Yang Mo, think of Yang Mo, my heart is a burst of pain. Although I didn't go through the palace, I still fell in love with a prince, even to the point of marriage. However, all the travel stories tell me that falling in love with the prince can't get a good ending. Although I don't know that Yang Mo is the prince, if I persist after knowing the truth, I'm afraid that I will be as worried as other women who travel through the country, and finally die in ancient times because of sorrow.

I was forced back by reality. In fact, even if Yang Mo doesn't leave, I will leave him after knowing his identity. But it takes too much courage. I'm afraid I can't be cruel to myself. Now, I'm forced to give up on him, which is the best result for me.

I'm just an ordinary woman. I can't be born with a golden spoon like Miss Tong. Therefore, I was destined to marry an ordinary person and live an ordinary life. No matter from the character or the origin, the miracle doctor is the most suitable person for me, and I treat him

I had to smile bitterly in my heart. Can I say no feelings to him? In his years of care and care for me, I have been inseparable from him. However, Yang Mo was always stuck in his heart and refused to face the feelings of the doctor and his heart. It seemed that it was a landmine, and he would be blown to pieces as soon as he stepped on it. But I never thought that it would be a happy home for me to continue to develop with Yang Mo, and to meet me in the miracle doctor's place.

Secretly lifted the lid off, I stood up and walked out of the bed, trying to move my numb legs after a long sitting.

On the table were the children's pastries, raw dumplings and two glasses of wine.
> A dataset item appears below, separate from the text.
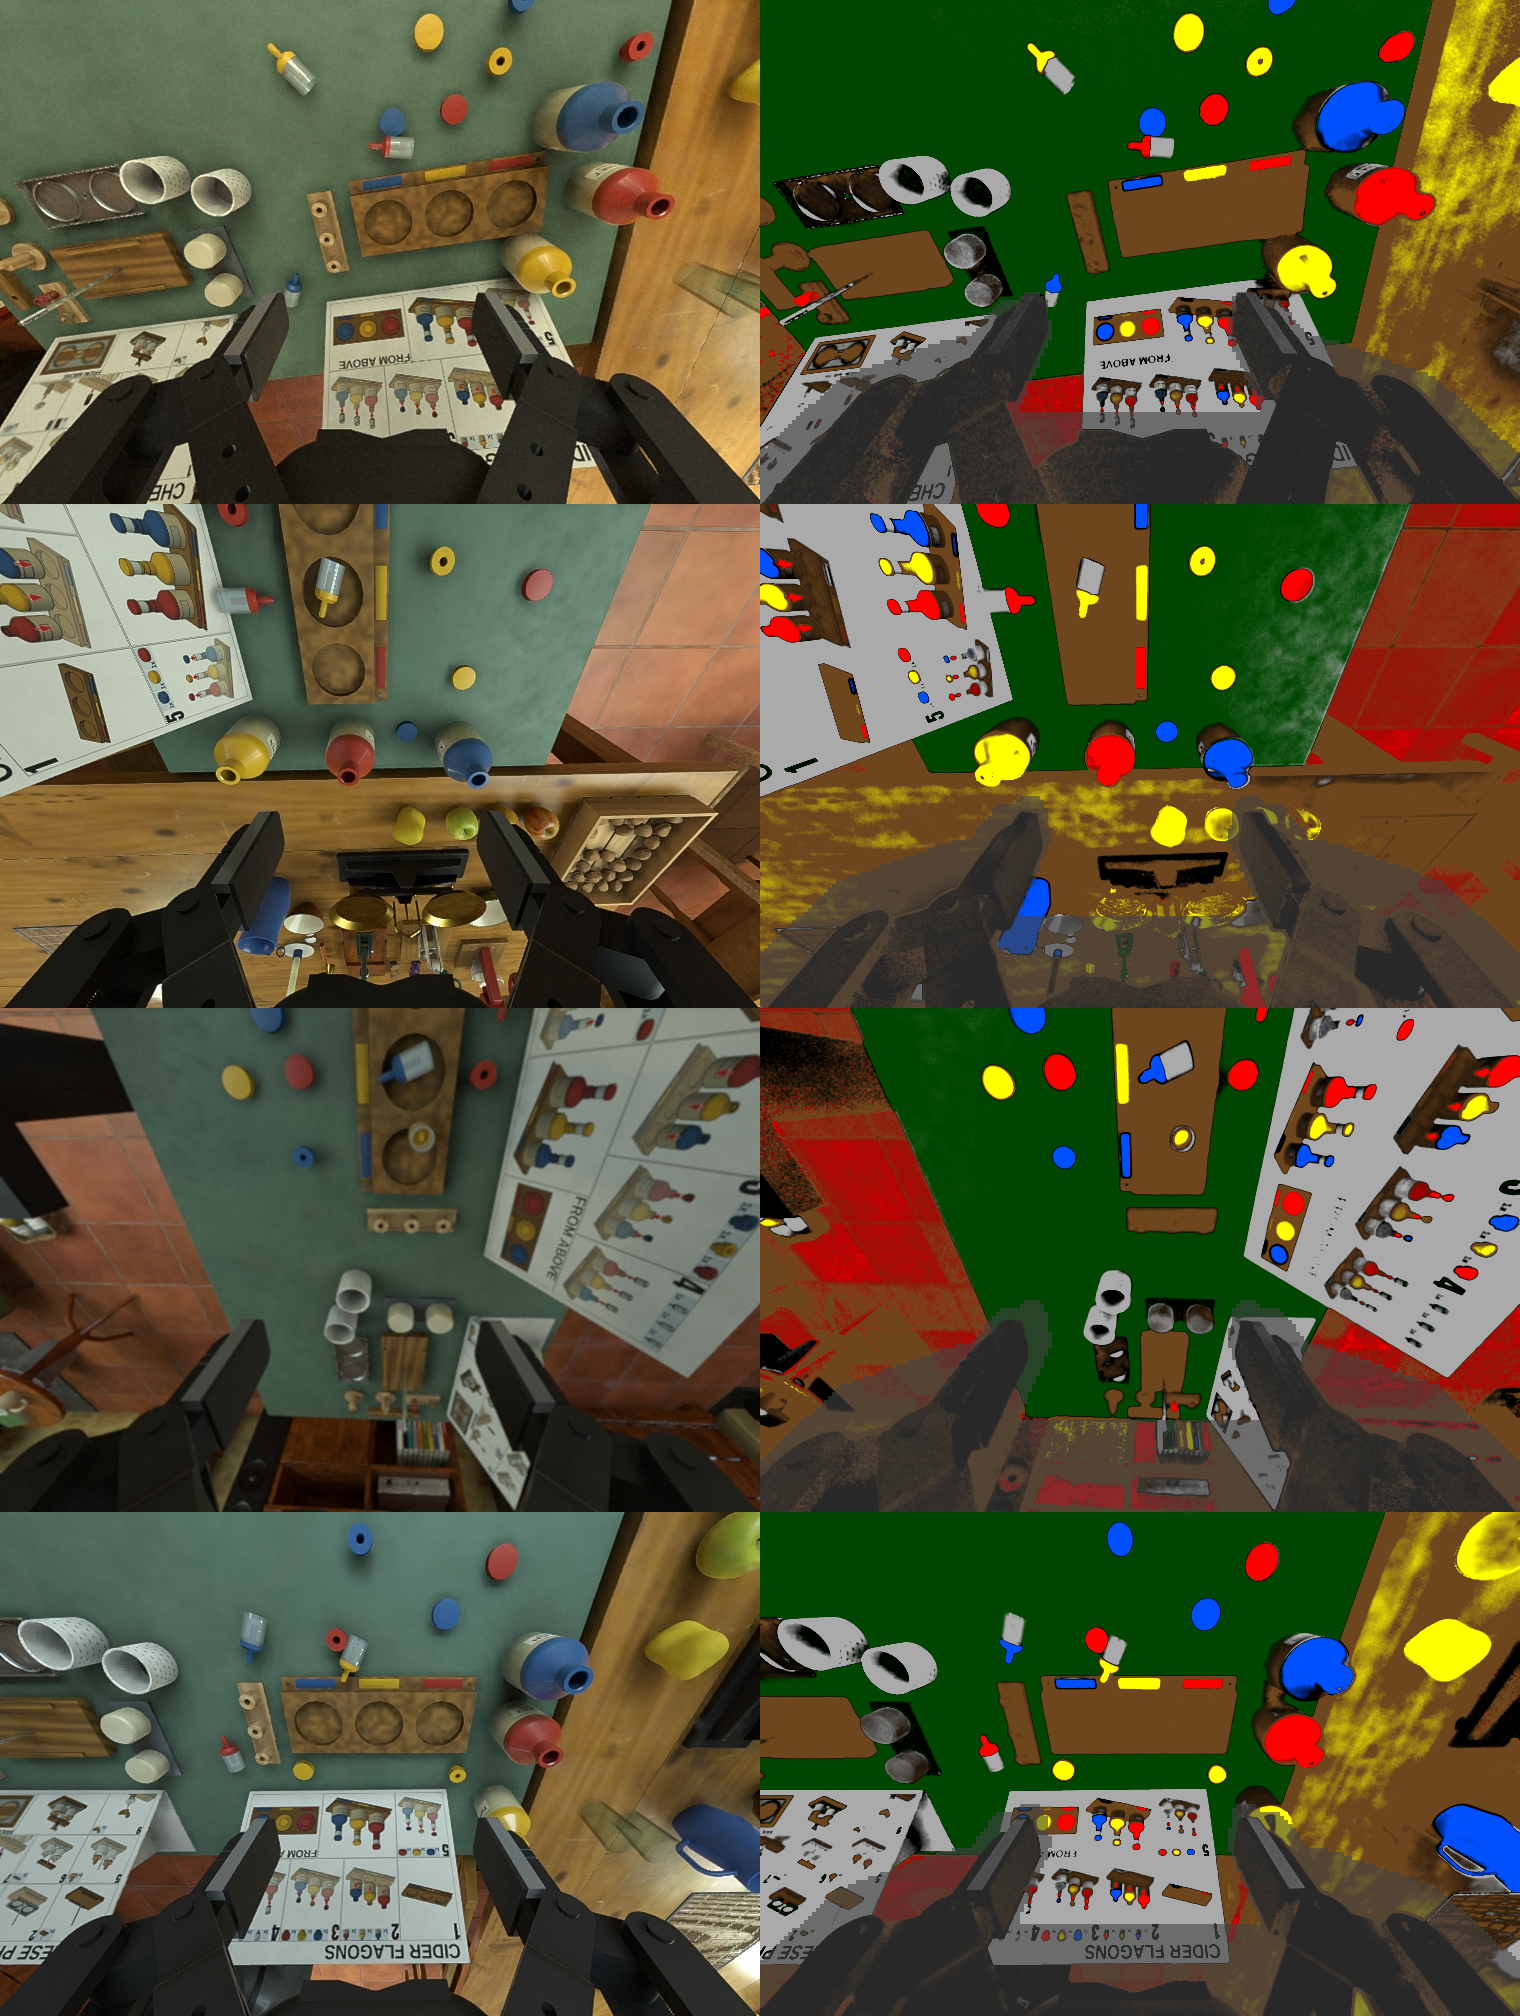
The bed was covered with dried red dates, lotus seeds, longan and peanuts. These are specially prepared for me by Xiaolian and fengsha, waiting for me to marry Yang mo. But the world is hard to predict - I went to the bronze mirror and looked at myself in the mirror after makeup, and I couldn't recognize it. Is this fan Ling? This is still that full of vitality, that with the kindergarten baby singing and dancing after 80 girls? When have I been integrated into the ancient world, into the ups and downs of the mountain?Is there any mountain in history? Maybe it never appeared in the real world. It's just that everything that happened on this mountain is so shocking that I can't tell whether it's a real existence or an illusory dream.

I went back to bed and continued to cover my head. Maybe tonight, Sister Feng's body will change from a girl to a woman. And me? Has my heart really married him?

Suddenly, the door creaked and opened. I only heard the sound of wind and sand outside the door: "the wedding night is worth thousands of dollars. Brother in law, enjoy yourself The voice dropped and the door was closed.

With the doctor's step closer and closer, I am also more and more nervous, the heart will jump to the throat - is this going to round the house? Is my heart afraid, refuse, or have a faint expectation? I'm in a mess myself.

I just feel a flash of light in front of me, and the capping head has been lifted up by the doctor's pole. The doctor was dressed in a red Xi robe, reflecting his slightly drunk face.